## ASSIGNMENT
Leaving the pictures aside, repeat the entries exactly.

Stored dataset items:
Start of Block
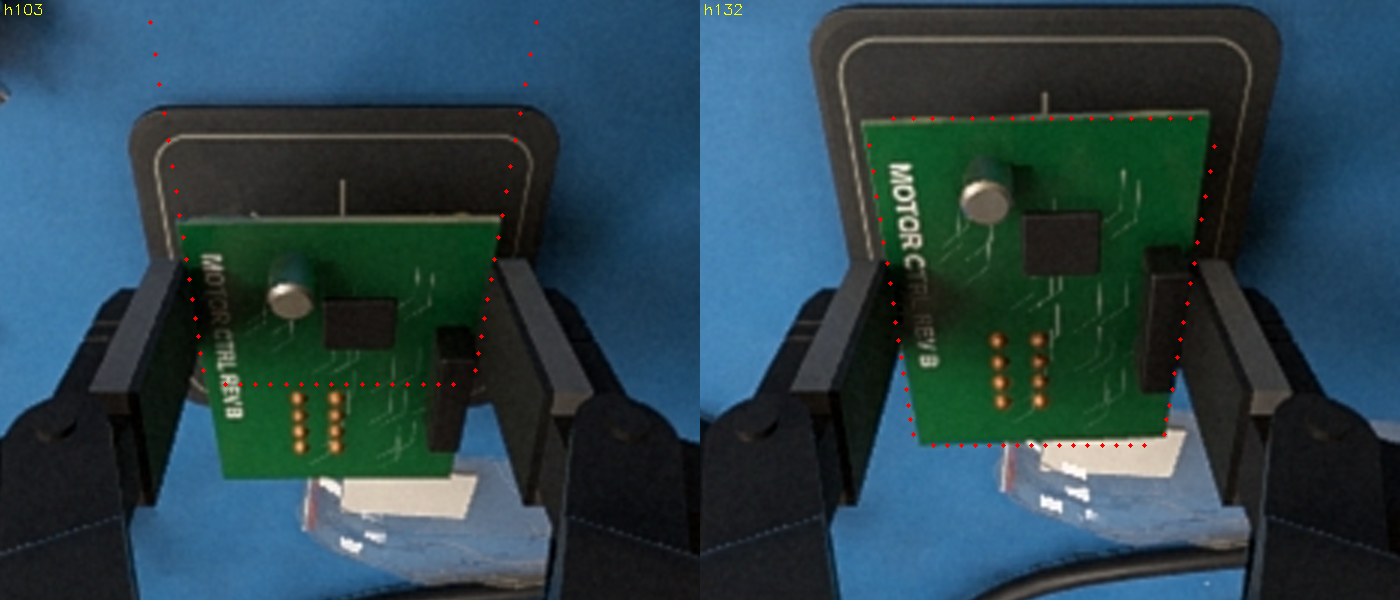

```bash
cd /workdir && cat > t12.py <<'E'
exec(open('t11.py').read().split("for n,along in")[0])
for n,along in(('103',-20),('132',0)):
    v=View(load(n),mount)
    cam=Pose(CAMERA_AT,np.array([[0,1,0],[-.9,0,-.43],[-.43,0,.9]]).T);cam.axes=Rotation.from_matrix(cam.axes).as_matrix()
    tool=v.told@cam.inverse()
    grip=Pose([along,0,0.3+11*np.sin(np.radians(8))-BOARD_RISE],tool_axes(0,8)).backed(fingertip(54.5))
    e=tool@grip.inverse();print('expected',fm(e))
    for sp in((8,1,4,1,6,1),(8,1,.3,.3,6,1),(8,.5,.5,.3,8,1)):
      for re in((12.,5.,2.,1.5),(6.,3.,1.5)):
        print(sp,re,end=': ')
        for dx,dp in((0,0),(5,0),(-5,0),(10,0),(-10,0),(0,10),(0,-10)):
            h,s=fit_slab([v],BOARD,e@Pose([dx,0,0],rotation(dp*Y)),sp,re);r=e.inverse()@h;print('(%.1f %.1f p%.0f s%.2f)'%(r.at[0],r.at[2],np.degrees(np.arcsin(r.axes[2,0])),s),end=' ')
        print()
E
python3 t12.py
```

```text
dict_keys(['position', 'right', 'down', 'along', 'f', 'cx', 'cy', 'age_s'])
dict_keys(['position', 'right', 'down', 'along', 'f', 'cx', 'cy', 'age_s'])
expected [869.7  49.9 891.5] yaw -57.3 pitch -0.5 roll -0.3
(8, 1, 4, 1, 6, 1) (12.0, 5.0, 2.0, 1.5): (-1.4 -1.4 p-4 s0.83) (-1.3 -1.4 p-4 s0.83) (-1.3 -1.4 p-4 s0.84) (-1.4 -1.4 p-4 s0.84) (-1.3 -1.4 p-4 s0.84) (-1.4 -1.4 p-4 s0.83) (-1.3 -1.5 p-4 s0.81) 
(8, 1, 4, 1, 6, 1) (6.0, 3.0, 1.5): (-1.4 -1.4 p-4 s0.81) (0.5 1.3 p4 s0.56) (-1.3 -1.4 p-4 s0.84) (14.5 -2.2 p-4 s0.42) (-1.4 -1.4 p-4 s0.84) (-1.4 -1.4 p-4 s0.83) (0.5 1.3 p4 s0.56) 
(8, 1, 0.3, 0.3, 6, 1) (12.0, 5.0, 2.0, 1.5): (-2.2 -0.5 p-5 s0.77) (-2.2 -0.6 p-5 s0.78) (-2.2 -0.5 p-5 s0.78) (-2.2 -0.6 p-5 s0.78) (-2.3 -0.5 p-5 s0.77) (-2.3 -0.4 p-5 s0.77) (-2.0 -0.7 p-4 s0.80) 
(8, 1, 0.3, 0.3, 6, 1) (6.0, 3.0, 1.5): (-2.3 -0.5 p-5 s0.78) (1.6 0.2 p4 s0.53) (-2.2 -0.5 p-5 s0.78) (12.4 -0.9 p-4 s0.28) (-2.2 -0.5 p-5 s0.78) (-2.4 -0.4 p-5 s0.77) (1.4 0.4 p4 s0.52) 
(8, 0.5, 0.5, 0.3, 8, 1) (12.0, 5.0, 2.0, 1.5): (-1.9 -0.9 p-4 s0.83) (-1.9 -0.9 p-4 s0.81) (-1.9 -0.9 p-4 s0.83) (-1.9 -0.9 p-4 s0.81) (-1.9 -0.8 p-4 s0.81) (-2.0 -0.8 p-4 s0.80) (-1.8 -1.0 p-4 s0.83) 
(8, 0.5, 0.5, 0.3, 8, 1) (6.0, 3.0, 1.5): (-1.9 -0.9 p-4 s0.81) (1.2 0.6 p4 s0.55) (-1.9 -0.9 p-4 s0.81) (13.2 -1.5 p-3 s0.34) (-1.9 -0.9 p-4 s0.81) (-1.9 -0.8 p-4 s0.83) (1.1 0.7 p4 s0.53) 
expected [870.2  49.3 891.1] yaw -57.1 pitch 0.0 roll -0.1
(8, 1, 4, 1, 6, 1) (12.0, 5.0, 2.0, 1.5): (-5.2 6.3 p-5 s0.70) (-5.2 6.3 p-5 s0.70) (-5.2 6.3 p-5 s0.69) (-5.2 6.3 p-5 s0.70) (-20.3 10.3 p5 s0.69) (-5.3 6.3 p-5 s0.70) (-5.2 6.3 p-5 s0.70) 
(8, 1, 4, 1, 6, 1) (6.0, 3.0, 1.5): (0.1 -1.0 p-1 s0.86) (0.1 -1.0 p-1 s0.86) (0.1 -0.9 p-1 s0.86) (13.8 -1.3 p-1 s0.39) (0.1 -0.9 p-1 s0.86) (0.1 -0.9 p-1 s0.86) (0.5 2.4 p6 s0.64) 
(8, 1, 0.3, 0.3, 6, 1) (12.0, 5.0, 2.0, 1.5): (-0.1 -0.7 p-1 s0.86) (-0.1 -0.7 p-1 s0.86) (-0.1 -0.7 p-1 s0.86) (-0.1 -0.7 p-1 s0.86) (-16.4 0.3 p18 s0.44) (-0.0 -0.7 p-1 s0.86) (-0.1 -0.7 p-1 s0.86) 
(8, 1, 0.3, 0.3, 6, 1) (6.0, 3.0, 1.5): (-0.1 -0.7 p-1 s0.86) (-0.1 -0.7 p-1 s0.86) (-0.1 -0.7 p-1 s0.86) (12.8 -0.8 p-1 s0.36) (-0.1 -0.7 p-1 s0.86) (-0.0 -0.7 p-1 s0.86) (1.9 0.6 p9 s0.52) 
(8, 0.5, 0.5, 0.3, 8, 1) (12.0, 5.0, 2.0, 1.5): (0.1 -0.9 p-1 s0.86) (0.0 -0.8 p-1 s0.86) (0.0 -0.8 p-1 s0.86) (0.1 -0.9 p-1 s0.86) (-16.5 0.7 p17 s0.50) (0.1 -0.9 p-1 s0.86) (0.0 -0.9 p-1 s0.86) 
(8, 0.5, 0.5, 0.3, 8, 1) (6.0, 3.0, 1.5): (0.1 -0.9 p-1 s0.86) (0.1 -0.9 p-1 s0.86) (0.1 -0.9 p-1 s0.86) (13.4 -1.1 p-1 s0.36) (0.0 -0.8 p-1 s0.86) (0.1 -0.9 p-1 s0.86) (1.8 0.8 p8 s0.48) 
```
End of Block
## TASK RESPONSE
```bash
cd /workdir && cat > t12.py <<'E'
exec(open('t11.py').read().split("for n,along in")[0])
for n,along in(('103',-20),('132',0)):
    v=View(load(n),mount)
    cam=Pose(CAMERA_AT,np.array([[0,1,0],[-.9,0,-.43],[-.43,0,.9]]).T);cam.axes=Rotation.from_matrix(cam.axes).as_matrix()
    tool=v.told@cam.inverse()
    grip=Pose([along,0,0.3+11*np.sin(np.radians(8))-BOARD_RISE],tool_axes(0,8)).backed(fingertip(54.5))
    e=tool@grip.inverse();print('expected',fm(e))
    for sp in((8,1,4,1,6,1),(8,1,.3,.3,6,1),(8,.5,.5,.3,8,1)):
      for re in((12.,5.,2.,1.5),(6.,3.,1.5)):
        print(sp,re,end=': ')
        for dx,dp in((0,0),(5,0),(-5,0),(10,0),(-10,0),(0,10),(0,-10)):
            h,s=fit_slab([v],BOARD,e@Pose([dx,0,0],rotation(dp*Y)),sp,re);r=e.inverse()@h;print('(%.1f %.1f p%.0f s%.2f)'%(r.at[0],r.at[2],np.degrees(np.arcsin(r.axes[2,0])),s),end=' ')
        print()
E
python3 t12.py
```

```text
dict_keys(['position', 'right', 'down', 'along', 'f', 'cx', 'cy', 'age_s'])
dict_keys(['position', 'right', 'down', 'along', 'f', 'cx', 'cy', 'age_s'])
expected [869.7  49.9 891.5] yaw -57.3 pitch -0.5 roll -0.3
(8, 1, 4, 1, 6, 1) (12.0, 5.0, 2.0, 1.5): (-1.4 -1.4 p-4 s0.83) (-1.3 -1.4 p-4 s0.83) (-1.3 -1.4 p-4 s0.84) (-1.4 -1.4 p-4 s0.84) (-1.3 -1.4 p-4 s0.84) (-1.4 -1.4 p-4 s0.83) (-1.3 -1.5 p-4 s0.81) 
(8, 1, 4, 1, 6, 1) (6.0, 3.0, 1.5): (-1.4 -1.4 p-4 s0.81) (0.5 1.3 p4 s0.56) (-1.3 -1.4 p-4 s0.84) (14.5 -2.2 p-4 s0.42) (-1.4 -1.4 p-4 s0.84) (-1.4 -1.4 p-4 s0.83) (0.5 1.3 p4 s0.56) 
(8, 1, 0.3, 0.3, 6, 1) (12.0, 5.0, 2.0, 1.5): (-2.2 -0.5 p-5 s0.77) (-2.2 -0.6 p-5 s0.78) (-2.2 -0.5 p-5 s0.78) (-2.2 -0.6 p-5 s0.78) (-2.3 -0.5 p-5 s0.77) (-2.3 -0.4 p-5 s0.77) (-2.0 -0.7 p-4 s0.80) 
(8, 1, 0.3, 0.3, 6, 1) (6.0, 3.0, 1.5): (-2.3 -0.5 p-5 s0.78) (1.6 0.2 p4 s0.53) (-2.2 -0.5 p-5 s0.78) (12.4 -0.9 p-4 s0.28) (-2.2 -0.5 p-5 s0.78) (-2.4 -0.4 p-5 s0.77) (1.4 0.4 p4 s0.52) 
(8, 0.5, 0.5, 0.3, 8, 1) (12.0, 5.0, 2.0, 1.5): (-1.9 -0.9 p-4 s0.83) (-1.9 -0.9 p-4 s0.81) (-1.9 -0.9 p-4 s0.83) (-1.9 -0.9 p-4 s0.81) (-1.9 -0.8 p-4 s0.81) (-2.0 -0.8 p-4 s0.80) (-1.8 -1.0 p-4 s0.83) 
(8, 0.5, 0.5, 0.3, 8, 1) (6.0, 3.0, 1.5): (-1.9 -0.9 p-4 s0.81) (1.2 0.6 p4 s0.55) (-1.9 -0.9 p-4 s0.81) (13.2 -1.5 p-3 s0.34) (-1.9 -0.9 p-4 s0.81) (-1.9 -0.8 p-4 s0.83) (1.1 0.7 p4 s0.53) 
expected [870.2  49.3 891.1] yaw -57.1 pitch 0.0 roll -0.1
(8, 1, 4, 1, 6, 1) (12.0, 5.0, 2.0, 1.5): (-5.2 6.3 p-5 s0.70) (-5.2 6.3 p-5 s0.70) (-5.2 6.3 p-5 s0.69) (-5.2 6.3 p-5 s0.70) (-20.3 10.3 p5 s0.69) (-5.3 6.3 p-5 s0.70) (-5.2 6.3 p-5 s0.70) 
(8, 1, 4, 1, 6, 1) (6.0, 3.0, 1.5): (0.1 -1.0 p-1 s0.86) (0.1 -1.0 p-1 s0.86) (0.1 -0.9 p-1 s0.86) (13.8 -1.3 p-1 s0.39) (0.1 -0.9 p-1 s0.86) (0.1 -0.9 p-1 s0.86) (0.5 2.4 p6 s0.64) 
(8, 1, 0.3, 0.3, 6, 1) (12.0, 5.0, 2.0, 1.5): (-0.1 -0.7 p-1 s0.86) (-0.1 -0.7 p-1 s0.86) (-0.1 -0.7 p-1 s0.86) (-0.1 -0.7 p-1 s0.86) (-16.4 0.3 p18 s0.44) (-0.0 -0.7 p-1 s0.86) (-0.1 -0.7 p-1 s0.86) 
(8, 1, 0.3, 0.3, 6, 1) (6.0, 3.0, 1.5): (-0.1 -0.7 p-1 s0.86) (-0.1 -0.7 p-1 s0.86) (-0.1 -0.7 p-1 s0.86) (12.8 -0.8 p-1 s0.36) (-0.1 -0.7 p-1 s0.86) (-0.0 -0.7 p-1 s0.86) (1.9 0.6 p9 s0.52) 
(8, 0.5, 0.5, 0.3, 8, 1) (12.0, 5.0, 2.0, 1.5): (0.1 -0.9 p-1 s0.86) (0.0 -0.8 p-1 s0.86) (0.0 -0.8 p-1 s0.86) (0.1 -0.9 p-1 s0.86) (-16.5 0.7 p17 s0.50) (0.1 -0.9 p-1 s0.86) (0.0 -0.9 p-1 s0.86) 
(8, 0.5, 0.5, 0.3, 8, 1) (6.0, 3.0, 1.5): (0.1 -0.9 p-1 s0.86) (0.1 -0.9 p-1 s0.86) (0.1 -0.9 p-1 s0.86) (13.4 -1.1 p-1 s0.36) (0.0 -0.8 p-1 s0.86) (0.1 -0.9 p-1 s0.86) (1.8 0.8 p8 s0.48) 
```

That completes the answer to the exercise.